Knowing how expensive Apple service would likely be, I decided to look into fixing it myself. I carefully worked a putty knife between the display and the chassis to get it open. What a horrible design, it’s so bad that it’s hard to comprehend that Apple would ship something like that. I managed to crack one corner of the glass getting it open, but it wasn’t a fatal crack, and the display remains perfectly usable.

Anyway, I removed and examined the power supply, looking for the telltale signs of a damaged component, but couldn’t find anything obviously wrong. I decided to reassemble the unit, hoping that perhaps one of the connectors was intermittent. I decided to use duct tape to reattach the screen, in case I might need to attempt something different, like replacing the power supply, altogether, in order to get the system fixed.

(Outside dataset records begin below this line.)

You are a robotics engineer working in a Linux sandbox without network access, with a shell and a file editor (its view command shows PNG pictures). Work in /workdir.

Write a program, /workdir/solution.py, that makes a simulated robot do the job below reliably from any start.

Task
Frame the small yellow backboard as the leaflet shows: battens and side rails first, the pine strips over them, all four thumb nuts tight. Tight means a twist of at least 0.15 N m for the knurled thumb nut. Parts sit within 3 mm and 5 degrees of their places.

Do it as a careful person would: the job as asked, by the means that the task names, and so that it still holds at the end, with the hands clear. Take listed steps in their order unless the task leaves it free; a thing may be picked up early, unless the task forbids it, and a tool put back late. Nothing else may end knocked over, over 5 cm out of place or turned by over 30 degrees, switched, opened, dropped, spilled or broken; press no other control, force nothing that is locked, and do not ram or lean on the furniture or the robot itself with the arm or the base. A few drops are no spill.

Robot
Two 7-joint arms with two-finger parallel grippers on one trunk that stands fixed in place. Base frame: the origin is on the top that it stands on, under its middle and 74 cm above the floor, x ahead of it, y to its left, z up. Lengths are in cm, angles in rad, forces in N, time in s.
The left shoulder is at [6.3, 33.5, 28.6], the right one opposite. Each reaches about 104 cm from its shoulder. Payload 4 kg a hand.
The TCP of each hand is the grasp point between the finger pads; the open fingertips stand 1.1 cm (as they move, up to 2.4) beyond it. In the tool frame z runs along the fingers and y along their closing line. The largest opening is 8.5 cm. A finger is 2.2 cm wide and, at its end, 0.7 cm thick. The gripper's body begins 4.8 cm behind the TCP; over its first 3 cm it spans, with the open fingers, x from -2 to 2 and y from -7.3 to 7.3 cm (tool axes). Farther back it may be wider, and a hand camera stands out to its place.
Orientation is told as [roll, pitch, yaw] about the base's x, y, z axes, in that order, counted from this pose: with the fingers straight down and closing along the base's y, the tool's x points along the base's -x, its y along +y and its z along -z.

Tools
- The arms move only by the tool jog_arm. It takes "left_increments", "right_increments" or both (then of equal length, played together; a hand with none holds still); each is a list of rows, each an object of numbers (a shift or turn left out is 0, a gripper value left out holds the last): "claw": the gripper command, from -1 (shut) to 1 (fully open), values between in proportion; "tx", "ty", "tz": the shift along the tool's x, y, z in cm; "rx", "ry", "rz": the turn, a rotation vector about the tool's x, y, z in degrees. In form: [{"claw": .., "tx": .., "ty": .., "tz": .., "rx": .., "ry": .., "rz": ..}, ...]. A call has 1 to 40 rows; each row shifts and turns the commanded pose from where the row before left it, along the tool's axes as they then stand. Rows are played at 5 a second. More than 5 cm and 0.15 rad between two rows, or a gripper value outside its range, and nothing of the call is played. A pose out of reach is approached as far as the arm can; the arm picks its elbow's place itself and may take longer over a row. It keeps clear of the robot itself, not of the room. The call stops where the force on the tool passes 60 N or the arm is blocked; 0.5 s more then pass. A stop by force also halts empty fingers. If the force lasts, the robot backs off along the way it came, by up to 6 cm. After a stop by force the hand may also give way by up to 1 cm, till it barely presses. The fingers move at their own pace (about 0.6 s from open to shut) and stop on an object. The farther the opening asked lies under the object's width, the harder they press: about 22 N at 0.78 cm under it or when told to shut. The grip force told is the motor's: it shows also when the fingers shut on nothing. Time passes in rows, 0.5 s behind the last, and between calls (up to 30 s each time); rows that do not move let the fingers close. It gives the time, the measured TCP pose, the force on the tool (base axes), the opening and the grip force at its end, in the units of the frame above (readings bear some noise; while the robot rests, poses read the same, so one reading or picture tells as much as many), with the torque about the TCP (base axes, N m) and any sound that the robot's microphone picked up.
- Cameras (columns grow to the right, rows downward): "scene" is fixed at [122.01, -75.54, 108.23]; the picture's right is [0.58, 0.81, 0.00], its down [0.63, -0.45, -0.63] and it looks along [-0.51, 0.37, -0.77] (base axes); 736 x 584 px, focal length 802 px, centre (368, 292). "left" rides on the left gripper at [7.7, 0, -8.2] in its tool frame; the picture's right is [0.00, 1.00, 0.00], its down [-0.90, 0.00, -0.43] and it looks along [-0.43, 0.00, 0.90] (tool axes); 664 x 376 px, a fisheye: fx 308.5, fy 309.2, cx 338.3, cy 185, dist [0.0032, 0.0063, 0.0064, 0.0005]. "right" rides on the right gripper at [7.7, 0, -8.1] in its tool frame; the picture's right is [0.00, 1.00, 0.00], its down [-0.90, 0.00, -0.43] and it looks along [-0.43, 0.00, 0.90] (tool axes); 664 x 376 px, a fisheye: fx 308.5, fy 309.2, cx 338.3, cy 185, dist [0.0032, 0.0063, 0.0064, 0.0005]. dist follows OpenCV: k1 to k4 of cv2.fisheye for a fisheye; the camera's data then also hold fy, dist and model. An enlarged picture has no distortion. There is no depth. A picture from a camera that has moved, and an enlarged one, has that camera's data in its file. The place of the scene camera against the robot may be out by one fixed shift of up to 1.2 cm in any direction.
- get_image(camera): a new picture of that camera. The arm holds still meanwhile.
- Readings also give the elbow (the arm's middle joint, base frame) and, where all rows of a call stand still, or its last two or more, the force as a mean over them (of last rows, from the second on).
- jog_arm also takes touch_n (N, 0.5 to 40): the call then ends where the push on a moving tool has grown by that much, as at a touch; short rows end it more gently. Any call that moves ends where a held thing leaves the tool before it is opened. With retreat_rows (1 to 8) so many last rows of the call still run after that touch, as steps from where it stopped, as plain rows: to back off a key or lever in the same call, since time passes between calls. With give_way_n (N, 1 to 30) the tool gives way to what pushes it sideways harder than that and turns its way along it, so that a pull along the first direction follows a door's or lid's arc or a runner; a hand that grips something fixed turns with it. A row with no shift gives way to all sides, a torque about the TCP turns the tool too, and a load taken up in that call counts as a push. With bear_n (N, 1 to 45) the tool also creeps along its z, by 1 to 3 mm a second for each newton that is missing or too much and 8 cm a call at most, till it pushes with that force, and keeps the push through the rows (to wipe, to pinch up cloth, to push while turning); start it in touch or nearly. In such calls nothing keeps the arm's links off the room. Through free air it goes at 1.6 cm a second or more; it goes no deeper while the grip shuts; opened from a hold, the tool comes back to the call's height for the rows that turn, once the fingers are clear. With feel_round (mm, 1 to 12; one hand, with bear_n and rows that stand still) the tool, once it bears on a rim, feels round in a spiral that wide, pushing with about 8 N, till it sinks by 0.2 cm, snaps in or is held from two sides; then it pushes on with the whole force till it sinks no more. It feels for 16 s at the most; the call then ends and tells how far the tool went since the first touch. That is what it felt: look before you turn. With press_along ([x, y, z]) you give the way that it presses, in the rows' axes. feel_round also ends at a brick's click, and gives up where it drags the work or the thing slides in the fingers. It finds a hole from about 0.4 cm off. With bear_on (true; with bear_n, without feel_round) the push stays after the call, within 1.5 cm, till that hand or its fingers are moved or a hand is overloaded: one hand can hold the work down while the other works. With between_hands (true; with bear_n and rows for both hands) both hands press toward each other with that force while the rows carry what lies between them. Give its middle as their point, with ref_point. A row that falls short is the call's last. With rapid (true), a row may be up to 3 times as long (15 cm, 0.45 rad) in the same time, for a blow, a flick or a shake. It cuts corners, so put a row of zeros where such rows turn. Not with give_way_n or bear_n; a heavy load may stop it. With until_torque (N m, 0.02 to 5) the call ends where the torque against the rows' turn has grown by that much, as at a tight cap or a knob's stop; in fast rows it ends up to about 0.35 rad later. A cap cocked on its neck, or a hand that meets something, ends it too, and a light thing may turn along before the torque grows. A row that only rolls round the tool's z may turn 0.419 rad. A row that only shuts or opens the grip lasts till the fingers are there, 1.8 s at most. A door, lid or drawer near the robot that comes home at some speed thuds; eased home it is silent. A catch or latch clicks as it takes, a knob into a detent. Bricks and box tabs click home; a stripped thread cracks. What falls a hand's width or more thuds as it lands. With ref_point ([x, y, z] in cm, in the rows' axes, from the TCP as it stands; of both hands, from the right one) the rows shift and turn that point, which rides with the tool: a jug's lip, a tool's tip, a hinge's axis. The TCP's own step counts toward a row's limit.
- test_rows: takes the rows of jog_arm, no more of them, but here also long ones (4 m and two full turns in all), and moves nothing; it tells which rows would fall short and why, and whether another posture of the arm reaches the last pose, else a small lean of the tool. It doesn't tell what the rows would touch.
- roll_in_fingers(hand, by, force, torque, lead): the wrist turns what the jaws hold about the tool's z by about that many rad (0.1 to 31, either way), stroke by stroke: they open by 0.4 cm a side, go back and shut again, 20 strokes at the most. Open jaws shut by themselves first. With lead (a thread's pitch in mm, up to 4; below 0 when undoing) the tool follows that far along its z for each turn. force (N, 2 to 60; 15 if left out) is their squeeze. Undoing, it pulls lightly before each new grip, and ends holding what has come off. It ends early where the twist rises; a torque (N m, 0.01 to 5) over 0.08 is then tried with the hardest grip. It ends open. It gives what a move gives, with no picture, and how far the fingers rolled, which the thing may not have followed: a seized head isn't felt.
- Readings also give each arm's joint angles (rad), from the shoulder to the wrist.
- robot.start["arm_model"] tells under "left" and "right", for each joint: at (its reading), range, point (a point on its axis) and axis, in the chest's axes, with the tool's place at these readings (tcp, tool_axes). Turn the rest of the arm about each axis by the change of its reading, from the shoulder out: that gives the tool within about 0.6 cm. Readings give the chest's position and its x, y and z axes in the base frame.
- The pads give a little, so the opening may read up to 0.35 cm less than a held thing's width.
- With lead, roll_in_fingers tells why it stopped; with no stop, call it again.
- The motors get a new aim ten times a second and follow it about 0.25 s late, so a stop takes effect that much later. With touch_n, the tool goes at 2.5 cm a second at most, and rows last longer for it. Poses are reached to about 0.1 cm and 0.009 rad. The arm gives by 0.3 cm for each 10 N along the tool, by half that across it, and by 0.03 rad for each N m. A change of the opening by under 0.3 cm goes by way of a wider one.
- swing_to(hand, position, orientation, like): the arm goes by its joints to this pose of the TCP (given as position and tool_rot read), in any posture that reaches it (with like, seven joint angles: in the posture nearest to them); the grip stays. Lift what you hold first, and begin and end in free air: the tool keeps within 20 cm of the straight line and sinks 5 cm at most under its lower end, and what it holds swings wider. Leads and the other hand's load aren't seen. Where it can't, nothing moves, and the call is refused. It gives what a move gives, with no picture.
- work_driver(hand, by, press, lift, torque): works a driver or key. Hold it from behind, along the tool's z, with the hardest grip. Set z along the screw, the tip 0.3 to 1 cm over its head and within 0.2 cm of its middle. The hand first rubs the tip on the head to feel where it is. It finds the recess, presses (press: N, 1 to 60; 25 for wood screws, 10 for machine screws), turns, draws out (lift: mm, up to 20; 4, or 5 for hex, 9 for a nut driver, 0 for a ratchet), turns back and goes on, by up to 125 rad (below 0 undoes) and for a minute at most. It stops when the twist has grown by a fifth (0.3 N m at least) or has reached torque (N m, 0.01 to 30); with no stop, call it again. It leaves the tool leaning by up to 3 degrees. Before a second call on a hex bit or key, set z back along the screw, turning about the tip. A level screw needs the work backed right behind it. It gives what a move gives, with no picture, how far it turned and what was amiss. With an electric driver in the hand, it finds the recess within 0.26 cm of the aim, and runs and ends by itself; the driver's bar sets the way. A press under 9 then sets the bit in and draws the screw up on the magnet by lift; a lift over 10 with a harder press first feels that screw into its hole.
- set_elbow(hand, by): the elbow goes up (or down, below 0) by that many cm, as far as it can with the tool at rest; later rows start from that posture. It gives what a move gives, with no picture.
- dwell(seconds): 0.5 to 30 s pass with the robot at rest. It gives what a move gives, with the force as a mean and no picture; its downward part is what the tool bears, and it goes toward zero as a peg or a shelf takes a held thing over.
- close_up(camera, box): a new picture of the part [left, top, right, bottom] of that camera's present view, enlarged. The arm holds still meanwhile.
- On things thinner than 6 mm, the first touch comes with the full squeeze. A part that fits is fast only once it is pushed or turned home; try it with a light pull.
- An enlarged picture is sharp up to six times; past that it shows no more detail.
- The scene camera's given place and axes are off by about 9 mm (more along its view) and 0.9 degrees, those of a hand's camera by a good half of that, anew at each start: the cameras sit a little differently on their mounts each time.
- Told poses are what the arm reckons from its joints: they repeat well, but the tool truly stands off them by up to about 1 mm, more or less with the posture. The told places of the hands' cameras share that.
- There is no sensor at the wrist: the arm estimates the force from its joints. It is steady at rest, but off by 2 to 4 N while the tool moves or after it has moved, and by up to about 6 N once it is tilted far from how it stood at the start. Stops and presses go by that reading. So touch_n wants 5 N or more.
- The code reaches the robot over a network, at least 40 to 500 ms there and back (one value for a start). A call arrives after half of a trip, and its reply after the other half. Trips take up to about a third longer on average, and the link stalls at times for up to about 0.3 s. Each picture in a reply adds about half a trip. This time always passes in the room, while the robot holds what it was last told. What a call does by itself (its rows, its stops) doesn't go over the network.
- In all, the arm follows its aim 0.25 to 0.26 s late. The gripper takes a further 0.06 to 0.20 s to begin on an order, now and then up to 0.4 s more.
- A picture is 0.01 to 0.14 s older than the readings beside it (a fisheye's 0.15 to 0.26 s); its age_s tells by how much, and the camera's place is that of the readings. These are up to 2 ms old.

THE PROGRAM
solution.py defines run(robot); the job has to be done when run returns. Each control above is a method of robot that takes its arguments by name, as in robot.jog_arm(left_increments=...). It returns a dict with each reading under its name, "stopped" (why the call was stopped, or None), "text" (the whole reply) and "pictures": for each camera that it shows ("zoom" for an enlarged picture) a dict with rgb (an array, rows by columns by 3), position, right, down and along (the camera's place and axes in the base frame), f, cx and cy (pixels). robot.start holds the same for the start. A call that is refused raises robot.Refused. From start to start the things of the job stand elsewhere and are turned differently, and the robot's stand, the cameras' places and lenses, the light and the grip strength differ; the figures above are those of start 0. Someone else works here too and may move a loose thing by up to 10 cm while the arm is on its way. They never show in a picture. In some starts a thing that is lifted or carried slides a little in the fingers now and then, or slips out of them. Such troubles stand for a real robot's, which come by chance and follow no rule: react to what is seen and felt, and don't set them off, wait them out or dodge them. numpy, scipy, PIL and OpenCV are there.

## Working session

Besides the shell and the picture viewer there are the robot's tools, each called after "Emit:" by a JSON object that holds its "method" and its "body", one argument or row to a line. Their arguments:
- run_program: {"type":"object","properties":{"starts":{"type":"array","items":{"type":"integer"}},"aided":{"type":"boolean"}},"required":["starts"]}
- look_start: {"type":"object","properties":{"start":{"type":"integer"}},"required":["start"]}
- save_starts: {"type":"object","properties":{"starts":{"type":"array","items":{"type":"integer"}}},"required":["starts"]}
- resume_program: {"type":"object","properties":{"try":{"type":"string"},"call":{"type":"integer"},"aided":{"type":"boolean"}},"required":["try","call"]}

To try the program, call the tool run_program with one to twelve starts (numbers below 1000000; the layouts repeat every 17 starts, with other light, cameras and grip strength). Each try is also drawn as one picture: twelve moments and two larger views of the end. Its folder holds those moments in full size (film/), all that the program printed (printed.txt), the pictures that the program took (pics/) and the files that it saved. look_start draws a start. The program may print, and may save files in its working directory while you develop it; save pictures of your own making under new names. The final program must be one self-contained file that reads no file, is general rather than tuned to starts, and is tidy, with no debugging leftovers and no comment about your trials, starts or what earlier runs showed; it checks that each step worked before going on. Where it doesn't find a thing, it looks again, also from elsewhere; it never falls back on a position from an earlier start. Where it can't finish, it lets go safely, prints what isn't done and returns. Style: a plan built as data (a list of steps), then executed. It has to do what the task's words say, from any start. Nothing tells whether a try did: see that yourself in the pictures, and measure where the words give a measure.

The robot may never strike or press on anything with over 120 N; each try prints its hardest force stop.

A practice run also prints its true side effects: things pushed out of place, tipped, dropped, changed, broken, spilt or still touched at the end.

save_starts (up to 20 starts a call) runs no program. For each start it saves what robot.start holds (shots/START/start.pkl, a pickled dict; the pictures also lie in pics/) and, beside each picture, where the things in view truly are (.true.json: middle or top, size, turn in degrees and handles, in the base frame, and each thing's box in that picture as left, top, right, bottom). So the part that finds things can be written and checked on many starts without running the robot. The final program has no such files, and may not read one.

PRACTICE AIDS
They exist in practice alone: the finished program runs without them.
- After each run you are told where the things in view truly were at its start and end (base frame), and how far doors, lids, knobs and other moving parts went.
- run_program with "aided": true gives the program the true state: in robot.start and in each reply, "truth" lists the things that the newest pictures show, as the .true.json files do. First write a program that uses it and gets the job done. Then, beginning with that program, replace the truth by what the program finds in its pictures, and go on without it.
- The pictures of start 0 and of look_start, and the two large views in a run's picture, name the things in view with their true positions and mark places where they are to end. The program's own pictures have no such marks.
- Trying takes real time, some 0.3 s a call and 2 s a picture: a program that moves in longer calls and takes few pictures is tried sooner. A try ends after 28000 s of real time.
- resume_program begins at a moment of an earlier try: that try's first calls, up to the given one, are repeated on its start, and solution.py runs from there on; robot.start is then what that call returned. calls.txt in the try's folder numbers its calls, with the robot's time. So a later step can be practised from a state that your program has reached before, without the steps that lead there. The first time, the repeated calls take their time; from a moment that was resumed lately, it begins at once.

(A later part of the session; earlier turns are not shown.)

IMac held together with duct tape

IMac held together with duct tape

After powering up and running for a few days, the problem returned, so I knew it wasn’t a faulty connector. I decided to take one more look at the power supply before ordering a replacement. This time, I repeated the scan for obviously fried components, but found none. I did notice that the soldering on a few of the through hole components, just didn’t look that good. The solder job looked like the heat wasn’t enough to draw the solder down into the holes, so the solder was kind of balled up on the legs of these parts. Getting the heat right on a board like this, probably isn’t easy, as it contains a mix of small surface mount parts and through hole parts, that are connected to relatively large heat sinks.

I decided to reflow the solder on the suspect components and see if the system would work more reliably. I went ahead and took a shot at it and put the system back together (with duct tape). I’m still not sure if I fixed it, but three weeks later, I haven’t seen a reoccurrence of the random power off. However, it wouldn’t surprise me at all if putting up this post doesn’t cause an immediate reoccurance of the issue!